Snow Guns

What little I can recall of my short lived dreams in the middle of the night, is very fragmented – and very f*cked up. I’ll blame the antibiotics I’m on. Last night was the first dose, and my sleep sucked more than usual.

I can’t recall a beginning or an end. All I remember is I was trying to shoot something to keep it from killing me, and that the neighbors were all outside watching to see if I’d survive.

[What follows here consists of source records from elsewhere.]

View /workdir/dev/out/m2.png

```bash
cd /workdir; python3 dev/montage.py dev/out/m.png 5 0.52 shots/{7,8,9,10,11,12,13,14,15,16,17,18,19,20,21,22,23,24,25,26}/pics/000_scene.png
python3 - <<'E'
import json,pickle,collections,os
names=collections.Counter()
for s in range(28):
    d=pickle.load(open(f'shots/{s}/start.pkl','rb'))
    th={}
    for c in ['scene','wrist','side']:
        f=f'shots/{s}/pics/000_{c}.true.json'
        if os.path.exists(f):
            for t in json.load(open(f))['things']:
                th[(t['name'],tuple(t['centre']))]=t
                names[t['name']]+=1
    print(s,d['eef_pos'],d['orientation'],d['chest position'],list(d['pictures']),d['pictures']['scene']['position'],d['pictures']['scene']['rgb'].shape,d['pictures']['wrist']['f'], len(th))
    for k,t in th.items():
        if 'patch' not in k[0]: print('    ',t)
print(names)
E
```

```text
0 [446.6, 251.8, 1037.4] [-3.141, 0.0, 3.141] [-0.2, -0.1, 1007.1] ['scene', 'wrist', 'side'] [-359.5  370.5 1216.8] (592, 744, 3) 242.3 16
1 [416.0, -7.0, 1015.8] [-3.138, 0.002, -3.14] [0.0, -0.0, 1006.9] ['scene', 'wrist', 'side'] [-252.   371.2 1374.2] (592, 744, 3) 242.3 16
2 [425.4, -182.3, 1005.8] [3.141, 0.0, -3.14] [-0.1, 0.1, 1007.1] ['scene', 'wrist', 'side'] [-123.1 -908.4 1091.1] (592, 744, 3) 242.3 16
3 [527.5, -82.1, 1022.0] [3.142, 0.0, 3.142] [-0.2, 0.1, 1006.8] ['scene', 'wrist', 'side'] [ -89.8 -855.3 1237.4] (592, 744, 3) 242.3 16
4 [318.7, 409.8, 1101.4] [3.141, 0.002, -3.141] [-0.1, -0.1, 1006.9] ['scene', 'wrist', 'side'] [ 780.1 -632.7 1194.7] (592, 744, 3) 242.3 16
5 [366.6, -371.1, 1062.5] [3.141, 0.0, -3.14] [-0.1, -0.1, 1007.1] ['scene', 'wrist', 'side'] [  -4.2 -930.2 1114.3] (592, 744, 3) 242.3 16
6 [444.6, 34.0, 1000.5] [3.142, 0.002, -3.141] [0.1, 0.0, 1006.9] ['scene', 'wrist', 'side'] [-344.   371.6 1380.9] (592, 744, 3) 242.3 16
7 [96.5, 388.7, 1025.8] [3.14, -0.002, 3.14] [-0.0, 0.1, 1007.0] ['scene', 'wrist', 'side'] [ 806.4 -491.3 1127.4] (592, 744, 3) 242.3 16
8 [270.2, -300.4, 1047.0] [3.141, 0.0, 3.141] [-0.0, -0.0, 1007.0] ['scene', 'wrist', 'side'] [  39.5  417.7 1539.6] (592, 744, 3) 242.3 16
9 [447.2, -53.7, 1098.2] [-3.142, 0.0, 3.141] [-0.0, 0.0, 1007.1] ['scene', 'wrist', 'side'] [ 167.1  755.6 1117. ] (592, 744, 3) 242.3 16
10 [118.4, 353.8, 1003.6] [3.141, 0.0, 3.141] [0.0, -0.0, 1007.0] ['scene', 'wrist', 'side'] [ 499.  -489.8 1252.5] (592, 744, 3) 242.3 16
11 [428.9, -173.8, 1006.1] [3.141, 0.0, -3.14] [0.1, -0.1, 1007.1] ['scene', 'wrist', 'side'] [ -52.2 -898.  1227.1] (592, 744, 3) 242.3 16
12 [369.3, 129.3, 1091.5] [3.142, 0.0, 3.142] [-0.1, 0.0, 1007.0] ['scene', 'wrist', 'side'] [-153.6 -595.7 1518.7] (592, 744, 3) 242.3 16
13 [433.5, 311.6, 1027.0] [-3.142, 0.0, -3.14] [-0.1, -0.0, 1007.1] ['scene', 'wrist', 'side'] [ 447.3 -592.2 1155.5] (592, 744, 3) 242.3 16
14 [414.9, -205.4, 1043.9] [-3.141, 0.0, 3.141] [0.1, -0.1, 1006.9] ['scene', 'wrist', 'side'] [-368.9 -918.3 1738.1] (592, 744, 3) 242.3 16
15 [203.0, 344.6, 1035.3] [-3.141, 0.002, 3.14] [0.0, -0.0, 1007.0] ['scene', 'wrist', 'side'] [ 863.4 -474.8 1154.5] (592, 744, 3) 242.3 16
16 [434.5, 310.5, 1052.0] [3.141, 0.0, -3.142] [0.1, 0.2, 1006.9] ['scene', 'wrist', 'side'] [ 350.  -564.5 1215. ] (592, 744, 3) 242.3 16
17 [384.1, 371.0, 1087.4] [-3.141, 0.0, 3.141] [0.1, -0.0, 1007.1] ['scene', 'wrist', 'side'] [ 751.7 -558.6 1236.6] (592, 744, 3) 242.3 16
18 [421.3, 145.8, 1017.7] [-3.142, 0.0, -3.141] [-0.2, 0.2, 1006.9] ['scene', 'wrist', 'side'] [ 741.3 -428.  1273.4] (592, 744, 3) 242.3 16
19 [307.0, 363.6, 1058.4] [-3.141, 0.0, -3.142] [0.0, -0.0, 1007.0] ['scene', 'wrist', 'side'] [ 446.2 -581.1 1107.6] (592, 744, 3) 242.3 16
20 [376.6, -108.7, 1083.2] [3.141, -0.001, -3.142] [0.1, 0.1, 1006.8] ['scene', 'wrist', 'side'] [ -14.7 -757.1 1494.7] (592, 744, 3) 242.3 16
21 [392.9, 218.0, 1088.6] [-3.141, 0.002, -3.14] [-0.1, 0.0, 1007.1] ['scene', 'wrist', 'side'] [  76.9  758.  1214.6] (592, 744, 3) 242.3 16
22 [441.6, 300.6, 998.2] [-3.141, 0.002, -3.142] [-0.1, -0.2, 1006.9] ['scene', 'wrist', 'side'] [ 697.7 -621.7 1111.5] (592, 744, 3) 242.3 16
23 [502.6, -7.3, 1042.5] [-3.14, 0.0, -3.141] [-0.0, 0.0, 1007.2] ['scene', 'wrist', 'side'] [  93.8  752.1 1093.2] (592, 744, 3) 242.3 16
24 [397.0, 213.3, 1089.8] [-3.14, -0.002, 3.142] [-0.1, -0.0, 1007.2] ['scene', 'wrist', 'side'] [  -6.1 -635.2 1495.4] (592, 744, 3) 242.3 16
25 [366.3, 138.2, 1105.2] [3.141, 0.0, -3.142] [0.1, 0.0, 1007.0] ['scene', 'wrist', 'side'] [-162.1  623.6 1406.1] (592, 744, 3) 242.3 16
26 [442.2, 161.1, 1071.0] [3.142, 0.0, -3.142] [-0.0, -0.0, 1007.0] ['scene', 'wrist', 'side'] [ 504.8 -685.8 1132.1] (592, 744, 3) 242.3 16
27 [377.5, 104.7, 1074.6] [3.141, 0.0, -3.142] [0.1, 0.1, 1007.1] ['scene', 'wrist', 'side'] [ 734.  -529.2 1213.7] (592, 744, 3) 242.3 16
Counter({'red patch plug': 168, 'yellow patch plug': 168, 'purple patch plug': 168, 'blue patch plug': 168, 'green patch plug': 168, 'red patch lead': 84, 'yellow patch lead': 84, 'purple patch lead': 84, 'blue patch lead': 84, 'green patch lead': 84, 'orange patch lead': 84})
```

They were laughing, and it was pissing me off, because I couldn’t figure out why, until I went to grab my gun, which was buried in the snow near my car. Someone had apparently hidden it. Thanks, folks. I love you too.

Meanwhile, the neighbors began pointing fingers at each other – except for one. And she was wearing a bikini.

Completely disregarding the beast that was trying to eat me alive, I had to find out why this chick was wearing a bikini. But by the time I reached her, she had transported us to a hotel beach resort. Hungry beast problem solved!

But then we were in a hotel room, where she took off her bikini to get in the tanning booth inside of our bathroom. What kind of hotel has tanning booths in the rooms? Sign me up if I ever win the lottery!

When room service came knocking, we had to be quiet, because room service was actually the porn police, who apparently found out we had porn and toys in the room. HUH??? WHERE? Lights out!

But the pounding on the door didn’t stop. And for some reason – probably because of the porn and toys – the hotel room was now my parents’ old bedroom, and then I was frantically trying to find hiding places for shit, before my parents got home.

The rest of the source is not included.